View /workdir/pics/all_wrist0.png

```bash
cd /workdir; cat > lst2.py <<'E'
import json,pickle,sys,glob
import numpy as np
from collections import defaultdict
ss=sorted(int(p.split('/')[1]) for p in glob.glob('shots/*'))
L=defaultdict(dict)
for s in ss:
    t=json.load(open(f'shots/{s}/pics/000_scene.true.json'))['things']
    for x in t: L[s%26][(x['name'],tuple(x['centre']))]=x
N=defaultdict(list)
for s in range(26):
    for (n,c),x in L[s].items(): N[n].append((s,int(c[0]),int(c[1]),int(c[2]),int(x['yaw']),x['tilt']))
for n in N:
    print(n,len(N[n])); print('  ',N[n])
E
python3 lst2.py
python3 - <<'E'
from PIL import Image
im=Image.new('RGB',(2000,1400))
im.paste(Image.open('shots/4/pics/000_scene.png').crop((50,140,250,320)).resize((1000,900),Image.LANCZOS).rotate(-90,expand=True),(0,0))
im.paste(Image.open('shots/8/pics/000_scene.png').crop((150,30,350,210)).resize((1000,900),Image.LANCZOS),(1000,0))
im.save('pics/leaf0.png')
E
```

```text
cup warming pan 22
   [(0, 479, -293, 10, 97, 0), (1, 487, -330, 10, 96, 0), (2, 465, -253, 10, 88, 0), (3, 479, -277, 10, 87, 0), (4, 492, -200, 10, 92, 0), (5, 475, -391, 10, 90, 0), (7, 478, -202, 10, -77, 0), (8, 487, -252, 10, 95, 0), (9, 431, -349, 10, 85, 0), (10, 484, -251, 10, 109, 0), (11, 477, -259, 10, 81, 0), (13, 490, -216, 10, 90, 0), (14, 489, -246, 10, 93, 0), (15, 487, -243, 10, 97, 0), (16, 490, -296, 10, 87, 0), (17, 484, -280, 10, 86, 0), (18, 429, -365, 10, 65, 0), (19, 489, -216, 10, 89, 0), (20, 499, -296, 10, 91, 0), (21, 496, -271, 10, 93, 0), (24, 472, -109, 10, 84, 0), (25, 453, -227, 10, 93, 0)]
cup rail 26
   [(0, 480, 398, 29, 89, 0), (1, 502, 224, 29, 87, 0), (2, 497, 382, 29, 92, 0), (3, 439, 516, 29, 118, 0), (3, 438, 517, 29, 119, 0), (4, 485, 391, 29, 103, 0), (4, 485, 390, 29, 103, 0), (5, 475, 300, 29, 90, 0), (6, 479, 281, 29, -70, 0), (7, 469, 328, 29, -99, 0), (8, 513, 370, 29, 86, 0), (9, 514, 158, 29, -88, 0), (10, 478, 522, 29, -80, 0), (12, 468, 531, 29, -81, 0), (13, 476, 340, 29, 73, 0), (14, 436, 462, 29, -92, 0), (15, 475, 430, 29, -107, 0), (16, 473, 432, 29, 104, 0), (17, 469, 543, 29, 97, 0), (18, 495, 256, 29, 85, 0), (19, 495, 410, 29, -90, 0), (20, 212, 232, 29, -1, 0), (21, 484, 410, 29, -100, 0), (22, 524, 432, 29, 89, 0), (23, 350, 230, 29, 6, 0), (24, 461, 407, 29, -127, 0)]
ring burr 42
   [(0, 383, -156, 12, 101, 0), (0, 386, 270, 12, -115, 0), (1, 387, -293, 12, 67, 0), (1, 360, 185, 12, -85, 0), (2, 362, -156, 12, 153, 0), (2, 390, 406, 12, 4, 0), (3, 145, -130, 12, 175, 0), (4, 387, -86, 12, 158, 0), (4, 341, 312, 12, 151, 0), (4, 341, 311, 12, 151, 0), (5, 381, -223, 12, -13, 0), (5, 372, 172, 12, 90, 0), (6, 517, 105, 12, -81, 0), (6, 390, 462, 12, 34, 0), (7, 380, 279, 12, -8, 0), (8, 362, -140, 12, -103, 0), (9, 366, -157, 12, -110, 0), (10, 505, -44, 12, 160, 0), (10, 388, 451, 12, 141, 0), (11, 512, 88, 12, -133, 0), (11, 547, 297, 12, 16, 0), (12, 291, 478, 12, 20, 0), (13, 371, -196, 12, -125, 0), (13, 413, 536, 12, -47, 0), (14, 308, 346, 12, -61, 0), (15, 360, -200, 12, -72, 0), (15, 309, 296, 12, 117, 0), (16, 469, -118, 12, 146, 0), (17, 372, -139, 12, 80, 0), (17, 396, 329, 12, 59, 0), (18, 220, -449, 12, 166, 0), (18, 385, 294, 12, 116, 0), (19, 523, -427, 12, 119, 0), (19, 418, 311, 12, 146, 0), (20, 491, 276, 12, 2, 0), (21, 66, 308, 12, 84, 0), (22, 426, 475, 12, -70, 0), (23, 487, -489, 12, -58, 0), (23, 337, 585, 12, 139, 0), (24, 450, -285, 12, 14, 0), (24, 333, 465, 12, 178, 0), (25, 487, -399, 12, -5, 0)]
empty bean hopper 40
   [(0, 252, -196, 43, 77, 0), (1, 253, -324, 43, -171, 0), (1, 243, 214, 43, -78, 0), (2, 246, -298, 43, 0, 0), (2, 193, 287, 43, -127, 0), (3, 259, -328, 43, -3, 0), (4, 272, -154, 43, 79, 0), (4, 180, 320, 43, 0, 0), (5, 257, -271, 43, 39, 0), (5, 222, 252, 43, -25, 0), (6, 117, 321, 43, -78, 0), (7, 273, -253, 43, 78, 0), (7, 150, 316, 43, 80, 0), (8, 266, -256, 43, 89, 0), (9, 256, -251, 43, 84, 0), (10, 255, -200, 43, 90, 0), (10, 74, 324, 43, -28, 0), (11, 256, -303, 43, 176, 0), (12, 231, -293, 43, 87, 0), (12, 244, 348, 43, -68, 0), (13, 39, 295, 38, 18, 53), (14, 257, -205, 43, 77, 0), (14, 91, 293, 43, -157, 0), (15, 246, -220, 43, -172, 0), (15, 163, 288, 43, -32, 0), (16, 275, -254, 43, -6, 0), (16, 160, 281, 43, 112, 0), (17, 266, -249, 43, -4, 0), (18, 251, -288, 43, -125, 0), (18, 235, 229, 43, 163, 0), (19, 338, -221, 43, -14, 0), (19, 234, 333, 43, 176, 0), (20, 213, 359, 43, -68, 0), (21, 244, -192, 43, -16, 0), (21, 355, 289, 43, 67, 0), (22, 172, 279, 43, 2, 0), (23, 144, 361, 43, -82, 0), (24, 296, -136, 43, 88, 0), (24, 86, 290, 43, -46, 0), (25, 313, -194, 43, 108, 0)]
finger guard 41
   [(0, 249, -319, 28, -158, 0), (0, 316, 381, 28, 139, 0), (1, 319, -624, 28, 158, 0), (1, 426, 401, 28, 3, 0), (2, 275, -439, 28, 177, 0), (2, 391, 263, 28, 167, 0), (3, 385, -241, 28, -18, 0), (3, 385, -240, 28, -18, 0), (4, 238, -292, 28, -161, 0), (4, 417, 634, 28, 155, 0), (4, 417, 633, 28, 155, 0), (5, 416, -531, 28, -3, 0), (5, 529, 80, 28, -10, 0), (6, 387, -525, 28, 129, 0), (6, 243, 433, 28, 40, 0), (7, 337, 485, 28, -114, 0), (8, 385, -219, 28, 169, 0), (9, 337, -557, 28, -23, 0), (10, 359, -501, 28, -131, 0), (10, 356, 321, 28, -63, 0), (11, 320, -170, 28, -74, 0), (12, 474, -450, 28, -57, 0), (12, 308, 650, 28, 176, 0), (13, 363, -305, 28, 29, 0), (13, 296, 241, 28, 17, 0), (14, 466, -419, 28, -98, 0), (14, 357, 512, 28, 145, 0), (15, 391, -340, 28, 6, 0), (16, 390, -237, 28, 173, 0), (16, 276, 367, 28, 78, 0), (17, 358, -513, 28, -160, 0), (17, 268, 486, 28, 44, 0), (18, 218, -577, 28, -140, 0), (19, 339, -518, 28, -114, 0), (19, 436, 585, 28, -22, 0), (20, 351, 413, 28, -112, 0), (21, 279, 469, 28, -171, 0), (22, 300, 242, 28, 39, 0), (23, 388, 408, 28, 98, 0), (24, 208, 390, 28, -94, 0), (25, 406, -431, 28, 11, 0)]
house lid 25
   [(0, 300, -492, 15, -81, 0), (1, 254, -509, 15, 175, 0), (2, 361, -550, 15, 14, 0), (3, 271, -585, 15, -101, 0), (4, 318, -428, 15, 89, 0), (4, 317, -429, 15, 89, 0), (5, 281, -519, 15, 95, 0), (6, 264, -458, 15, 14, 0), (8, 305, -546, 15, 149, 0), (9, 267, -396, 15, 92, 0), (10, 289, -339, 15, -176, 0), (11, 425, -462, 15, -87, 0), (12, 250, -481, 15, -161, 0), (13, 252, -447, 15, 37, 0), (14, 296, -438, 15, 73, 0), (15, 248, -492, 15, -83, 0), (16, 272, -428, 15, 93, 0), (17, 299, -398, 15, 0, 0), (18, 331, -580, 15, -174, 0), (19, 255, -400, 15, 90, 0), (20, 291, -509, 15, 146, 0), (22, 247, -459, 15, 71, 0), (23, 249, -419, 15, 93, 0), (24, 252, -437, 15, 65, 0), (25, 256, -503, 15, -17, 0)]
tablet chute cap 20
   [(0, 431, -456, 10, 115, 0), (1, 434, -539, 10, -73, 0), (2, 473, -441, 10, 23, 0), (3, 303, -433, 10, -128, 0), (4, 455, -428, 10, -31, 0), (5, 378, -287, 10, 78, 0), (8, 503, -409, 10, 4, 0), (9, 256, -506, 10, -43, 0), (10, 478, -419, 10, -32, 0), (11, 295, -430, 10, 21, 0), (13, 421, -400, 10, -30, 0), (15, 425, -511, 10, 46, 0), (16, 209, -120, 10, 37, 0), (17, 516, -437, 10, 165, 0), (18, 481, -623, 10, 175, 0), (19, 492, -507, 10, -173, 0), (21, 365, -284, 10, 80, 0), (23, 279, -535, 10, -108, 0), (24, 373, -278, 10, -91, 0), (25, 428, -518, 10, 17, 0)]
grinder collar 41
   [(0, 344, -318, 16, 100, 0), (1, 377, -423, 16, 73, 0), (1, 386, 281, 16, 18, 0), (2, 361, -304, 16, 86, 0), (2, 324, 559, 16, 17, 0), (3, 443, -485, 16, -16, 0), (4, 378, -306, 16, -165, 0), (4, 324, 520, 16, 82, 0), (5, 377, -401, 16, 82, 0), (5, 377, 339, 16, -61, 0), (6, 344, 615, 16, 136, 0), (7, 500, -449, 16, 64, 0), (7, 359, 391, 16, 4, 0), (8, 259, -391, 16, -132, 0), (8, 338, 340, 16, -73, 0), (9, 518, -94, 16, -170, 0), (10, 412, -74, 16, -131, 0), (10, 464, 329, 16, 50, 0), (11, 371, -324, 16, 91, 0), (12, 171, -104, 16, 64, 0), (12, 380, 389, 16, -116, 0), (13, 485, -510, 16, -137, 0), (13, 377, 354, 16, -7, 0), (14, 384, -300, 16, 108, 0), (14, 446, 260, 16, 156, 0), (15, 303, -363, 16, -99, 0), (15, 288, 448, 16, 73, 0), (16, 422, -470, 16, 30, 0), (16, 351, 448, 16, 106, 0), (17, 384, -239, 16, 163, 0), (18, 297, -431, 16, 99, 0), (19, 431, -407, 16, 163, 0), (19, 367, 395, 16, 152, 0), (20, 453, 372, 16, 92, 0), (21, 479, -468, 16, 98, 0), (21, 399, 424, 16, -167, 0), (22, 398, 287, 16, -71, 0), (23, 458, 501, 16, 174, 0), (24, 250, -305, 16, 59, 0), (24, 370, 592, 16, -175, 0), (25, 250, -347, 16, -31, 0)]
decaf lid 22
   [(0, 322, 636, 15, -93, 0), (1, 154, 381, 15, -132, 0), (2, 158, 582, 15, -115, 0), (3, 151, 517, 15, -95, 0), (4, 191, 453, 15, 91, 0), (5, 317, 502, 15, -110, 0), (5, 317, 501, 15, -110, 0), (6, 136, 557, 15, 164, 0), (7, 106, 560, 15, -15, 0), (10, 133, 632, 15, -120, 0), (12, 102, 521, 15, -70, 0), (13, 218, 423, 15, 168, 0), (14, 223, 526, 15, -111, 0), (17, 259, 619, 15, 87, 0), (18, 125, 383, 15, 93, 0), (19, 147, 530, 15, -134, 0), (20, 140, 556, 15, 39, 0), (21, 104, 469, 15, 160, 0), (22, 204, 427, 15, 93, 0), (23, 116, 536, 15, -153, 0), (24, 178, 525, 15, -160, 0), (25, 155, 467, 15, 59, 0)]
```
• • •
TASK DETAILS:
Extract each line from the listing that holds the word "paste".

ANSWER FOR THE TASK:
im.paste(Image.open('shots/4/pics/000_scene.png').crop((50,140,250,320)).resize((1000,900),Image.LANCZOS).rotate(-90,expand=True),(0,0))
im.paste(Image.open('shots/8/pics/000_scene.png').crop((150,30,350,210)).resize((1000,900),Image.LANCZOS),(1000,0))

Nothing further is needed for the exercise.